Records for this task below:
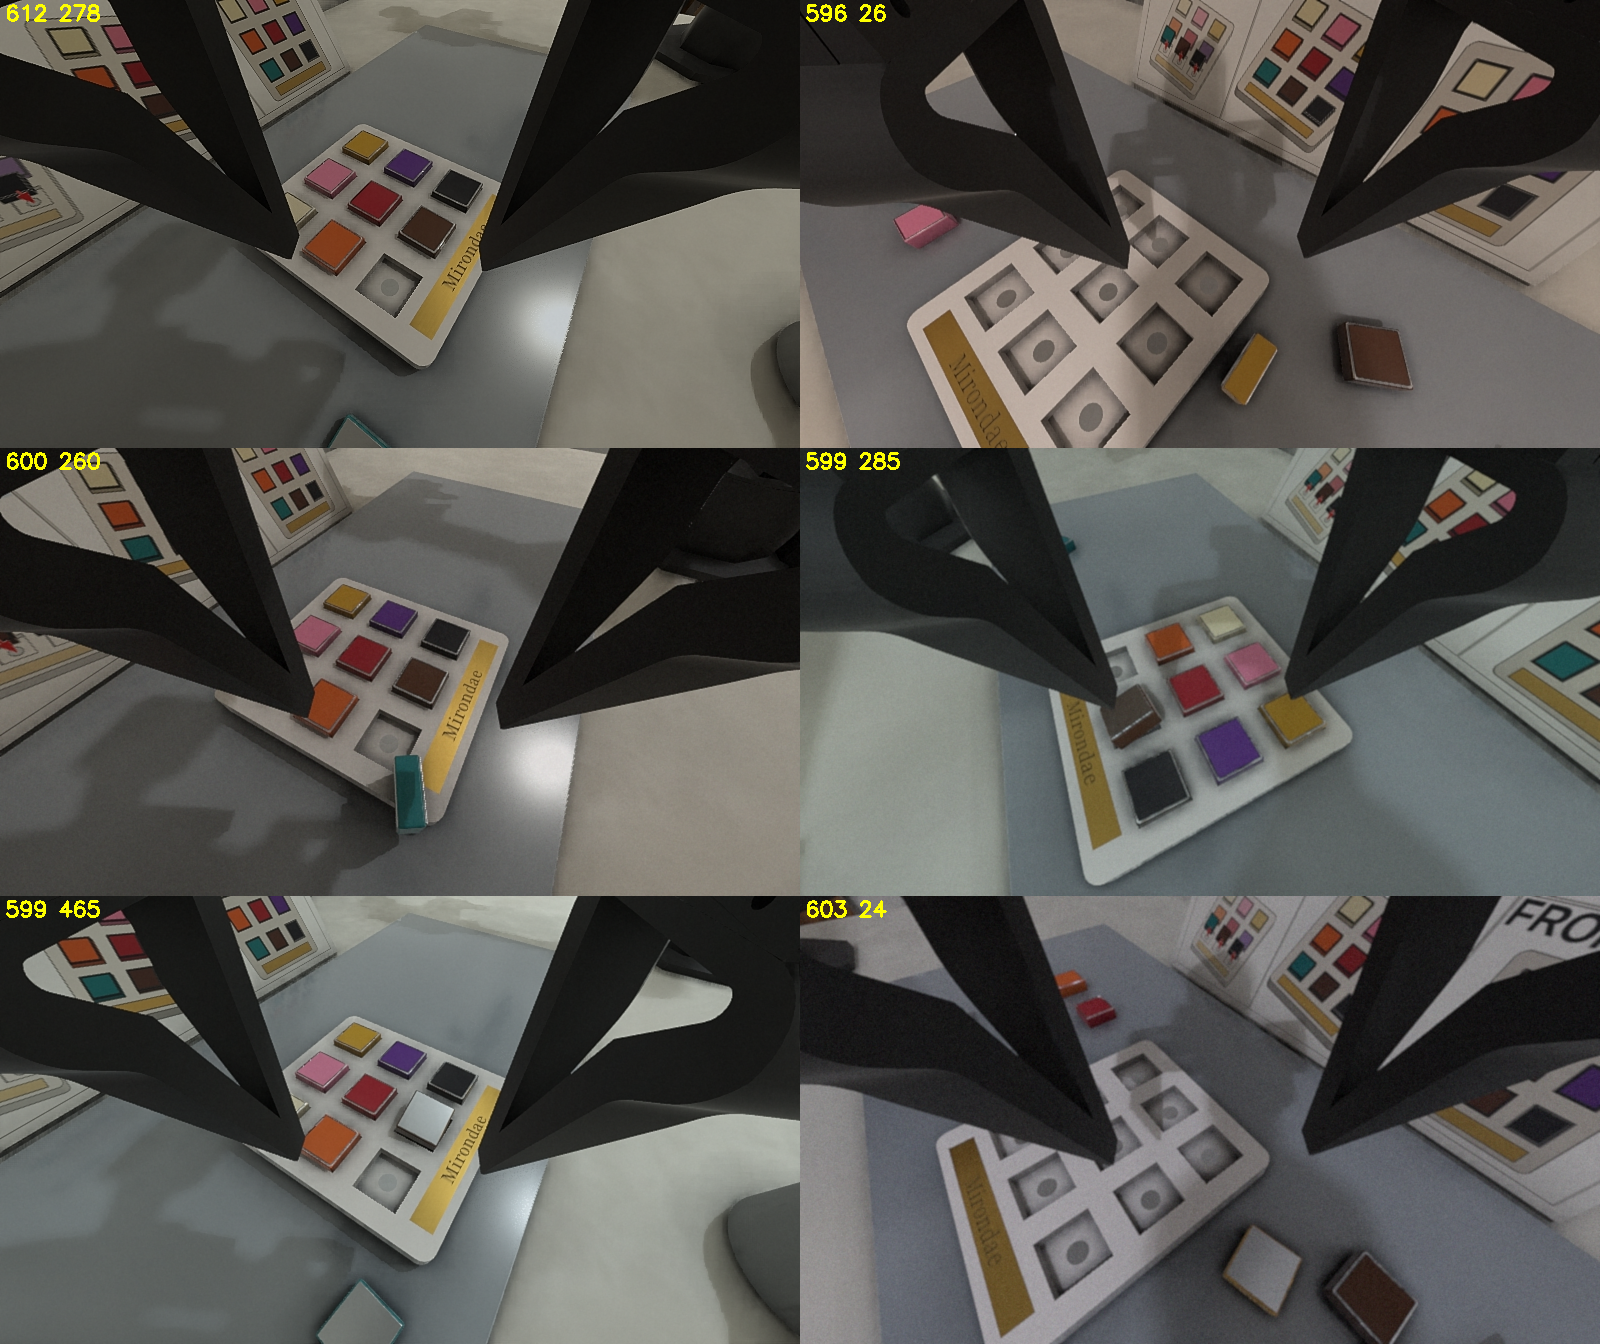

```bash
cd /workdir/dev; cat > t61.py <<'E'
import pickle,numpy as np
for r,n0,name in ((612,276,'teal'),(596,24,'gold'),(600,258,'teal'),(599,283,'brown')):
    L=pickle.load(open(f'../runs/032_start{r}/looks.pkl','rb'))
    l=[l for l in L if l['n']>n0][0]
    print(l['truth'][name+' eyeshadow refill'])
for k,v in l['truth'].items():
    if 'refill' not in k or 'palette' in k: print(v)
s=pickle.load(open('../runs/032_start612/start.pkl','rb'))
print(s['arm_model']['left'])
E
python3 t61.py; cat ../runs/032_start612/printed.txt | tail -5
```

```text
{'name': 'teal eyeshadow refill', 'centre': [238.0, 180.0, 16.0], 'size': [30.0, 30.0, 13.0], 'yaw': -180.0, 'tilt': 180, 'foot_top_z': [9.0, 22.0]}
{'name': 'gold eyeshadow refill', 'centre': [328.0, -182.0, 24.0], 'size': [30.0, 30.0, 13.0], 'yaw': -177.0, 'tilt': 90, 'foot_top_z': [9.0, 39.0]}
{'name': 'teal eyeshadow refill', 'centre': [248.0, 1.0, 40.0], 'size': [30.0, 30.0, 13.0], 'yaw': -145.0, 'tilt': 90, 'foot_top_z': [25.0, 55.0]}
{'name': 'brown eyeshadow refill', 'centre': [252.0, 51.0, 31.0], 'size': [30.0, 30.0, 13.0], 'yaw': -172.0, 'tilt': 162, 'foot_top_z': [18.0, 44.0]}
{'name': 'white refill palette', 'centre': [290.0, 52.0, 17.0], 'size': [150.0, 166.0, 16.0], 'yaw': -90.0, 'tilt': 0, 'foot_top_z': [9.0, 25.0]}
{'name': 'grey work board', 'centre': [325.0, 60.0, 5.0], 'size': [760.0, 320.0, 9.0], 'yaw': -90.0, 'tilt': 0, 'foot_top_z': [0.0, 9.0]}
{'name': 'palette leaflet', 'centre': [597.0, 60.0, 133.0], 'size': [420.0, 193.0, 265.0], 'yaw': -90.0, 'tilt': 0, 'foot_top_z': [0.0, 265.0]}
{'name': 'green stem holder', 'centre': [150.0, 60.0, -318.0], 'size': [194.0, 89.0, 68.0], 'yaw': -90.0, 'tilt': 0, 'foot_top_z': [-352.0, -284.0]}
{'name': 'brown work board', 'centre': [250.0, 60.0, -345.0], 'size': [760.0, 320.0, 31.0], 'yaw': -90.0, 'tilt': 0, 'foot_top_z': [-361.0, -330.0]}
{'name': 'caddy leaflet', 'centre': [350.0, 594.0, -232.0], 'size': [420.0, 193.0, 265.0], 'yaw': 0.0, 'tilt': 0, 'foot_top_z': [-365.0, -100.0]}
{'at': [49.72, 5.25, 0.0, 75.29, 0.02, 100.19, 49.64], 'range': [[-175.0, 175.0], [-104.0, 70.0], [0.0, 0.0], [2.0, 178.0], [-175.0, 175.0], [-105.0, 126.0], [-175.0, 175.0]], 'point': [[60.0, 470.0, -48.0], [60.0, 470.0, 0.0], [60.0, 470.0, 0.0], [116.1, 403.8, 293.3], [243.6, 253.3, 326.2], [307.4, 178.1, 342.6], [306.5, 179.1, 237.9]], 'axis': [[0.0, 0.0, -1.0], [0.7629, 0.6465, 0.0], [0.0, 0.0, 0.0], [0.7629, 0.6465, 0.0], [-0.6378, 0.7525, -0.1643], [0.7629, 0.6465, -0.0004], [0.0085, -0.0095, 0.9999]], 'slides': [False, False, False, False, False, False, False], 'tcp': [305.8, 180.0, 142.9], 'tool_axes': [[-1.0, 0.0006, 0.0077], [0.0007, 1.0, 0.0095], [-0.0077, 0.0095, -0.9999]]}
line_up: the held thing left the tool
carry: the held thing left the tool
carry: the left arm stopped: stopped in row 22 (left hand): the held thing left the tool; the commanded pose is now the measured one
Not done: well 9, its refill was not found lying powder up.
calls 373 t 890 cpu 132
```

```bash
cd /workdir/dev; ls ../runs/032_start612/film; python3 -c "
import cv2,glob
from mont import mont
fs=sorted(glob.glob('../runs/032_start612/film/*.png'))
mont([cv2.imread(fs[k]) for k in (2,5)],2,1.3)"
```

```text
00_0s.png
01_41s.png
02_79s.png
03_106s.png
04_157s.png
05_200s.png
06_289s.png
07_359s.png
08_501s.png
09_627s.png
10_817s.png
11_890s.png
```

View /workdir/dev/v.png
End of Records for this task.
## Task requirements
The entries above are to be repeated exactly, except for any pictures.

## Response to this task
```bash
cd /workdir/dev; cat > t61.py <<'E'
import pickle,numpy as np
for r,n0,name in ((612,276,'teal'),(596,24,'gold'),(600,258,'teal'),(599,283,'brown')):
    L=pickle.load(open(f'../runs/032_start{r}/looks.pkl','rb'))
    l=[l for l in L if l['n']>n0][0]
    print(l['truth'][name+' eyeshadow refill'])
for k,v in l['truth'].items():
    if 'refill' not in k or 'palette' in k: print(v)
s=pickle.load(open('../runs/032_start612/start.pkl','rb'))
print(s['arm_model']['left'])
E
python3 t61.py; cat ../runs/032_start612/printed.txt | tail -5
```

```text
{'name': 'teal eyeshadow refill', 'centre': [238.0, 180.0, 16.0], 'size': [30.0, 30.0, 13.0], 'yaw': -180.0, 'tilt': 180, 'foot_top_z': [9.0, 22.0]}
{'name': 'gold eyeshadow refill', 'centre': [328.0, -182.0, 24.0], 'size': [30.0, 30.0, 13.0], 'yaw': -177.0, 'tilt': 90, 'foot_top_z': [9.0, 39.0]}
{'name': 'teal eyeshadow refill', 'centre': [248.0, 1.0, 40.0], 'size': [30.0, 30.0, 13.0], 'yaw': -145.0, 'tilt': 90, 'foot_top_z': [25.0, 55.0]}
{'name': 'brown eyeshadow refill', 'centre': [252.0, 51.0, 31.0], 'size': [30.0, 30.0, 13.0], 'yaw': -172.0, 'tilt': 162, 'foot_top_z': [18.0, 44.0]}
{'name': 'white refill palette', 'centre': [290.0, 52.0, 17.0], 'size': [150.0, 166.0, 16.0], 'yaw': -90.0, 'tilt': 0, 'foot_top_z': [9.0, 25.0]}
{'name': 'grey work board', 'centre': [325.0, 60.0, 5.0], 'size': [760.0, 320.0, 9.0], 'yaw': -90.0, 'tilt': 0, 'foot_top_z': [0.0, 9.0]}
{'name': 'palette leaflet', 'centre': [597.0, 60.0, 133.0], 'size': [420.0, 193.0, 265.0], 'yaw': -90.0, 'tilt': 0, 'foot_top_z': [0.0, 265.0]}
{'name': 'green stem holder', 'centre': [150.0, 60.0, -318.0], 'size': [194.0, 89.0, 68.0], 'yaw': -90.0, 'tilt': 0, 'foot_top_z': [-352.0, -284.0]}
{'name': 'brown work board', 'centre': [250.0, 60.0, -345.0], 'size': [760.0, 320.0, 31.0], 'yaw': -90.0, 'tilt': 0, 'foot_top_z': [-361.0, -330.0]}
{'name': 'caddy leaflet', 'centre': [350.0, 594.0, -232.0], 'size': [420.0, 193.0, 265.0], 'yaw': 0.0, 'tilt': 0, 'foot_top_z': [-365.0, -100.0]}
{'at': [49.72, 5.25, 0.0, 75.29, 0.02, 100.19, 49.64], 'range': [[-175.0, 175.0], [-104.0, 70.0], [0.0, 0.0], [2.0, 178.0], [-175.0, 175.0], [-105.0, 126.0], [-175.0, 175.0]], 'point': [[60.0, 470.0, -48.0], [60.0, 470.0, 0.0], [60.0, 470.0, 0.0], [116.1, 403.8, 293.3], [243.6, 253.3, 326.2], [307.4, 178.1, 342.6], [306.5, 179.1, 237.9]], 'axis': [[0.0, 0.0, -1.0], [0.7629, 0.6465, 0.0], [0.0, 0.0, 0.0], [0.7629, 0.6465, 0.0], [-0.6378, 0.7525, -0.1643], [0.7629, 0.6465, -0.0004], [0.0085, -0.0095, 0.9999]], 'slides': [False, False, False, False, False, False, False], 'tcp': [305.8, 180.0, 142.9], 'tool_axes': [[-1.0, 0.0006, 0.0077], [0.0007, 1.0, 0.0095], [-0.0077, 0.0095, -0.9999]]}
line_up: the held thing left the tool
carry: the held thing left the tool
carry: the left arm stopped: stopped in row 22 (left hand): the held thing left the tool; the commanded pose is now the measured one
Not done: well 9, its refill was not found lying powder up.
calls 373 t 890 cpu 132
```

```bash
cd /workdir/dev; ls ../runs/032_start612/film; python3 -c "
import cv2,glob
from mont import mont
fs=sorted(glob.glob('../runs/032_start612/film/*.png'))
mont([cv2.imread(fs[k]) for k in (2,5)],2,1.3)"
```

```text
00_0s.png
01_41s.png
02_79s.png
03_106s.png
04_157s.png
05_200s.png
06_289s.png
07_359s.png
08_501s.png
09_627s.png
10_817s.png
11_890s.png
```

View /workdir/dev/v.png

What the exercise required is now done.